Checkpoint 2.1 seems clear but the techniques section is very long
awkwardly organized.  I was more confused about the checkpoint after
reading the techniques document than before.  Perhaps this is because it
gives a lot of information that is not specifically related to ways of
implementing the checkpoint.  This happens in other areas of the
techniques document as well.  The information given there can not always
be described as a "technique"; maybe it's just the name that is confusing.
Also, from checkpoint to checkpoint, the style and presentation of
information is inconsistent (probably because it was written by a lot of
different people).

I didn't understand Checkpoint 2.4.  What is a "time-dependent active
element"?  The techniques document didn't help me much.  I think an
example is in order.  How can you "provide time-dependent information in a
time-independent manner, such as a static list of links that are
time-dependent and occupy the same screen real estate"?  How can a static
list be time-dependent?  Or did that mean "Provide time-dependent links in
a static list that occupies the same screen real estate"?

Checkpoint 3.7 states "This is particularly important for scripts that
cause the screen to flicker, since people with photosensitive epilepsy can
have seizures triggered by flickering or flashing in the 4 to 59 flashes
per second (Hertz) range.  Users should be able, for security reasons, to
prevent scripts from executing on their machines."  Are these two things
(epilepsy and security) related?  If so, the relationship should be made
clearer.  If not, they should be separated somehow.  Also, the "script
techniques" document to which the reader is referred is a little sparse.

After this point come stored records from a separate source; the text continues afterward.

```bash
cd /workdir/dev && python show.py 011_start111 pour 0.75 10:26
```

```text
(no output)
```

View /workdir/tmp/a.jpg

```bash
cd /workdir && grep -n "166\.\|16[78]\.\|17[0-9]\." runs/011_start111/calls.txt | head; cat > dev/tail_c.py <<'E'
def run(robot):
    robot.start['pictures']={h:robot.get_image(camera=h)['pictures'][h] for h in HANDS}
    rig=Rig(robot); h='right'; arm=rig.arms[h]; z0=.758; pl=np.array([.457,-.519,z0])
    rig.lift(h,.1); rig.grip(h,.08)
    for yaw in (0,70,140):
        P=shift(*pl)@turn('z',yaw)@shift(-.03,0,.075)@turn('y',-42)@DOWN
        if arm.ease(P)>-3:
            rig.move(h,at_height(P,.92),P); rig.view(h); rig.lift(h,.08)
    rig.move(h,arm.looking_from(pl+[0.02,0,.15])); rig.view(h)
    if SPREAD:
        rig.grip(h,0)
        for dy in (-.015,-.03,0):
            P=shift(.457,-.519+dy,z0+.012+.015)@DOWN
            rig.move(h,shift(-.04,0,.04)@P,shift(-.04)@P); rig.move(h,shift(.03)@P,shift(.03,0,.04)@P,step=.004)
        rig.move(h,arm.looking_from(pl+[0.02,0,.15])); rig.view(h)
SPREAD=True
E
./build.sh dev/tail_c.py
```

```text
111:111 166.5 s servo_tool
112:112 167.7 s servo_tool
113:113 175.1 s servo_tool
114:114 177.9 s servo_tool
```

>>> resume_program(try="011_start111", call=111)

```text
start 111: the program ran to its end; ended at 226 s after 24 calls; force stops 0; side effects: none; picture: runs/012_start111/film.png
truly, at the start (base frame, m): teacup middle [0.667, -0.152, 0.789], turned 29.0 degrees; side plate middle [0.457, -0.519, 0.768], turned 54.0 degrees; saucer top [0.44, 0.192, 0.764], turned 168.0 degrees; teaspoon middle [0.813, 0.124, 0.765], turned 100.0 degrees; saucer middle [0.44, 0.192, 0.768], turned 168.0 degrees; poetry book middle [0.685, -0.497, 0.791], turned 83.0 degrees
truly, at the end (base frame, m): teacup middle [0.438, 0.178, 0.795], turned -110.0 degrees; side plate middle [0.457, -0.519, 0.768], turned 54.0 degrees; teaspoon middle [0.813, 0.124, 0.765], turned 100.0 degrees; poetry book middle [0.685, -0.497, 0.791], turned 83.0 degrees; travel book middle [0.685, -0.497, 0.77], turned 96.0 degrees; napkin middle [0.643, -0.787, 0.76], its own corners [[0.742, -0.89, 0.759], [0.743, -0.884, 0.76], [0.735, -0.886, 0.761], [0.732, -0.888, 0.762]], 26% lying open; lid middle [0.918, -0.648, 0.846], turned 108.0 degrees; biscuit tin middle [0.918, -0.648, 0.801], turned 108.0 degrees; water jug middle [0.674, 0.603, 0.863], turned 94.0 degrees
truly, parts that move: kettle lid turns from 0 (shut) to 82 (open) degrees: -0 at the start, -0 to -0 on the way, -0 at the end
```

Checkpoint 5.8 states "If your custom interface cannot provide information
or operation as defined above, then you may need to design your UA using
any additional options provided by that platform."  I don't understand
what this means.

Checkpoint 10.1 is "Provide information about the current user-specified
input configuration (e.g., keyboard or voice bindings specified through
the user agent's user interface)." and has priority 1.  How much
information can the program give the user about configurations that the
user has set?  The techniques document for this checkpoint is very
confusing.  What does tabbing order have to do with user-specified
configuration?  Can the user ever set the tabbing order?  There are also a
lot of suggestions about allowing the user to search for things using the
find command.  This is fine, but I don't see how it relates to the
checkpoint.  Also, the issue of reserved keyboard shortcuts is addressed
in Checkpoint 10.5; maybe it is best to refer the reader to that section
instead of talking about conflicts here.

Checkpoint 10.2 is "Provide information about the current author-specified
input configuration (e.g., keyboard bindings specified in content such as
by "accesskey" in [HTML40])." and has priority 2.  Why is this a different
priority from Checkpoint 10.1?  They seem very similar.  Again, the
techniques document is confusing, especially the statement, "The above
classes my be distinguished by displayed properties in a combined
presentation as well as by filtering to present only a restricted class."

Checkpoint 10.5 techniques should address the issues brought up in the
Checkpoint 10.1 techniques about what should happen when there are
conflicting keyboard shortcuts.

Isn't Checkpoint 11.4 ("In a dedicated section, document all features of
the user agent that promote accessibility.") just a special instance of
Checkpoint 11.2 ("Document all user agent features that promote
accessibility.")?  Does it need to be a separate point, or could it be
included as a suggestion under Checkpoint 11.2?